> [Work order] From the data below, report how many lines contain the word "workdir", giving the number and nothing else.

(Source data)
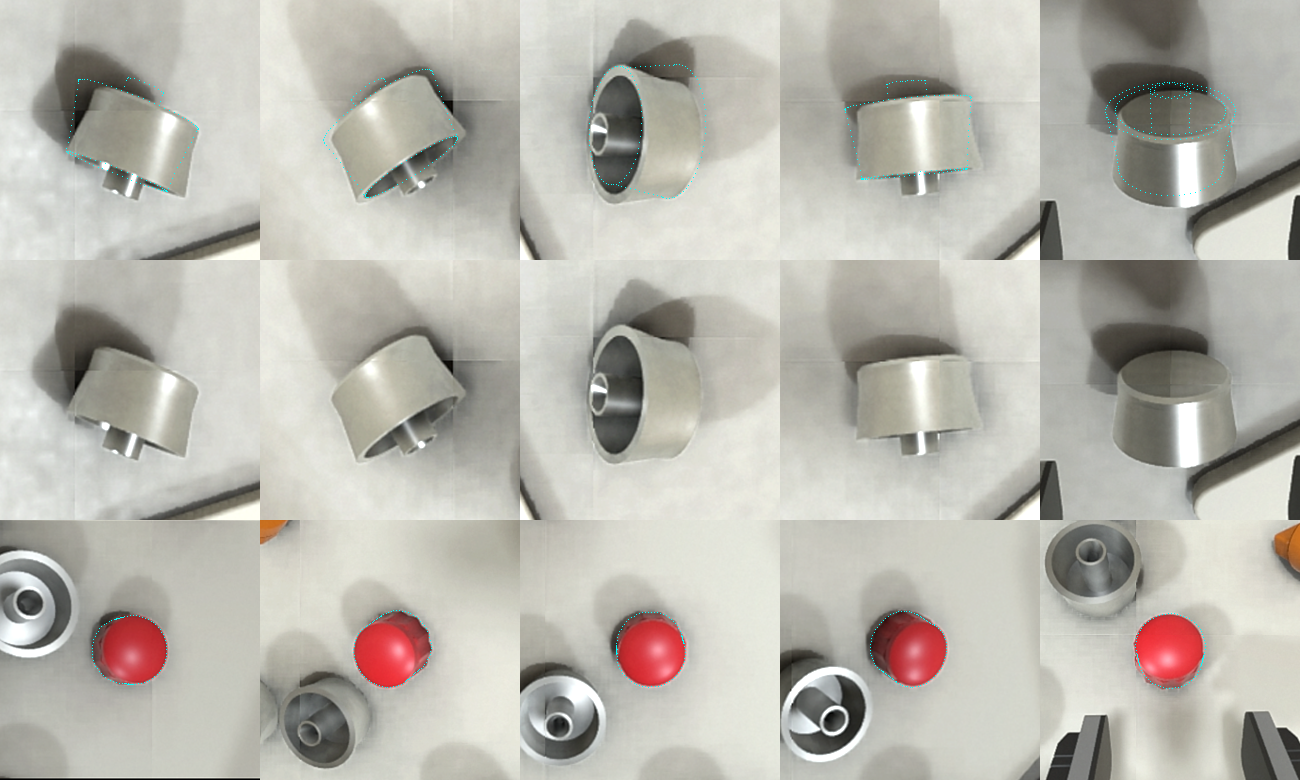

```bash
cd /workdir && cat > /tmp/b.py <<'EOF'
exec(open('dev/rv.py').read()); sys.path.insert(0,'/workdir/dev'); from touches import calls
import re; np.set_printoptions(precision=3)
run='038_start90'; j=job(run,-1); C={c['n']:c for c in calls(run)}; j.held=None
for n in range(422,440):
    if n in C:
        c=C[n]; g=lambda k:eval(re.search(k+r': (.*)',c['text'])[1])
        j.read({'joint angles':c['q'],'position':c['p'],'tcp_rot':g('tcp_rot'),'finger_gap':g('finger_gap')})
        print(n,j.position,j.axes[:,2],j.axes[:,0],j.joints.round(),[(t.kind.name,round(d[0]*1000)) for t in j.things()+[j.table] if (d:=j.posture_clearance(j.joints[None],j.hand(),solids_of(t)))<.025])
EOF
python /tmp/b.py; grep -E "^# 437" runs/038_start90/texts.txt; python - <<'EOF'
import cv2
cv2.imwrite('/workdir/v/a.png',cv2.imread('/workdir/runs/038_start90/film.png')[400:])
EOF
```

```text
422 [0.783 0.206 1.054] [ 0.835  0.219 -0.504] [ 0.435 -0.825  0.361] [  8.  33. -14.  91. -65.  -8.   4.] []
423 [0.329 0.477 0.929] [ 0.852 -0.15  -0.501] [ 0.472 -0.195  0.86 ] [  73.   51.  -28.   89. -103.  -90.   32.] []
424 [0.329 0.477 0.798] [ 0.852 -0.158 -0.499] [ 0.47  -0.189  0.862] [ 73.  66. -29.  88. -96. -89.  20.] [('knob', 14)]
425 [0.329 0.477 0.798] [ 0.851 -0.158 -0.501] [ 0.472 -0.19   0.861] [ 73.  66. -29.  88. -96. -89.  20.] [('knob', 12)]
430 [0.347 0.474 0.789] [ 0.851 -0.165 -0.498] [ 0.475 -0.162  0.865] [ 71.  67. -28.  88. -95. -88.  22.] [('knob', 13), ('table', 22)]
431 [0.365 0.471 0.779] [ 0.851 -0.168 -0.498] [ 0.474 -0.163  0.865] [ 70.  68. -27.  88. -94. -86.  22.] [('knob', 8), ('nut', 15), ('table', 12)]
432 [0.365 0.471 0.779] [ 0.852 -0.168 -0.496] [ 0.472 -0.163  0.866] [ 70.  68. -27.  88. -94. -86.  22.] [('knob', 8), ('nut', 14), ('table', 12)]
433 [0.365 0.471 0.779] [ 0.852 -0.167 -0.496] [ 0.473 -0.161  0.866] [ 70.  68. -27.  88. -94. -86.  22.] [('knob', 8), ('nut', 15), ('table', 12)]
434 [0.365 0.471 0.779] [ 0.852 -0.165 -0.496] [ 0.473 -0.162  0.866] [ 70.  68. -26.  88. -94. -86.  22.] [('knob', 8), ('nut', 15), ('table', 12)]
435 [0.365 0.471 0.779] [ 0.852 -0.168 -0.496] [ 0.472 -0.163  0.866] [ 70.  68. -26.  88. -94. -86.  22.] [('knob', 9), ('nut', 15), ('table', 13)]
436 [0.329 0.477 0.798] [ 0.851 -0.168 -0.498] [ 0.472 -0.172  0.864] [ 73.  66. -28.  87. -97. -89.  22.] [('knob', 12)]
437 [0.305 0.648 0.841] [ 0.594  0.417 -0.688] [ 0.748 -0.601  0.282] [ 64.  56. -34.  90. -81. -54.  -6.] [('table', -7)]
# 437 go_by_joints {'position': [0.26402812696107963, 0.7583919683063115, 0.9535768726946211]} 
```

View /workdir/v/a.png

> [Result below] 4